Advantages of the REFLEX process include

  • Maintaining long-range order while deforming locally
  • Near room-temperature and tailorable glass transition temperatures
  • Full dissolution in water, eliminating the need for harsh solvents
  • Accurate positioning, with micrometer-level precision
  • Eliminating resistance to both bending and stretching
  • Selective release with widely available photoresists or other acetone soluble materials
  • Printing over potentially unlimited surface curvatures or features with extreme sharpness
  • Applicability to a wide range of materials, including metal, plastic, paper, glass, polystyrene, semiconductor, elastomer, hydrogel, and multiple biological surfaces

In his paper, Zabow used the REFLEX process to make a variety of structures, including an array of microfabricated disks, which double as reference markers, that were transferred onto a surface with recessed holes. The entire surface was patterned, including down vertical sidewalls and over edges with nanoscale radii of curvature, for both rigid and flexible microstructures.

He also printed onto the sharp point of a pin and wrote the acronym “NIST” in microscale gold lettering onto a single strand of human hair. Plus, he successfully transferred magnetic disks, 1 micrometer in diameter, onto a floss fiber of a milkweed seed. The fiber reacted in the presence of a magnet, proving successful transfer.

Zabow has filed a patent application for the new process. Future research will look at testing different sugars as well as other possible materials for encasing/transferring the micromagnetic dots and other structures. A better understanding of the process, its opportunities, and limitations is needed to fully take advantage of REFLEX and scale it up for manufacturing.

Because the REFLEX process is so inexpensive and simple, Zabow hopes many other researchers in different fields will also adopt the technology and explore what might really be possible.

Achieving peak efficiency: Improving the REFLEX process

As a new process, REFLEX may require some adjustments to achieve peak efficiency. For example, to ensure optimum spreading over a surface and to avoid dewetting of the heated mixture, it may be necessary to pretreat the surface, apply gentle pressure, or use transfer layers a few millimeters thick. Additionally, directional heating can help avoid trapping air pockets, which prevent complete pattern transfer. To accommodate locally varying surface chemistries, targeted surface pretreatments or heating profiles may offer further control.

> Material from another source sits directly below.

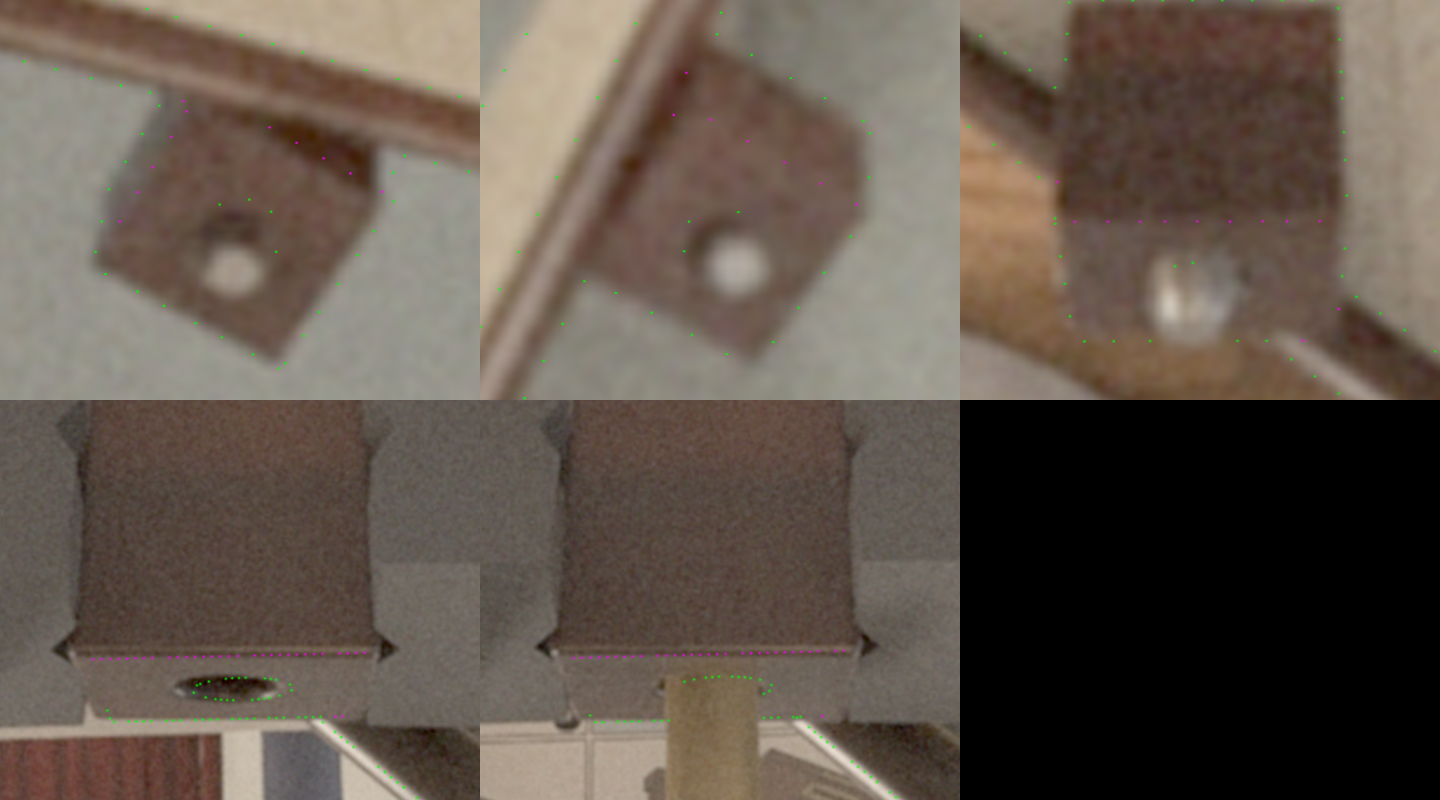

If the transfers are not immediately redeposited on the substrates, shrinkage may occur from evaporation, distorting the transfers. Desiccator storage is one possible solution to avoid this distortion. It maintains the transfer in a stable glass state, which thus allows the submicrometer pattern to be accurately preserved for months.

“It’s really almost silly that you can transfer print onto surfaces with microscale precision using something as commonplace as a piece of candy, don’t you think?” he adds in an email.

The paper, published in Science, is “Reflow transfer for conformal three-dimensional microprinting” (DOI: 10.1126/science.add7023).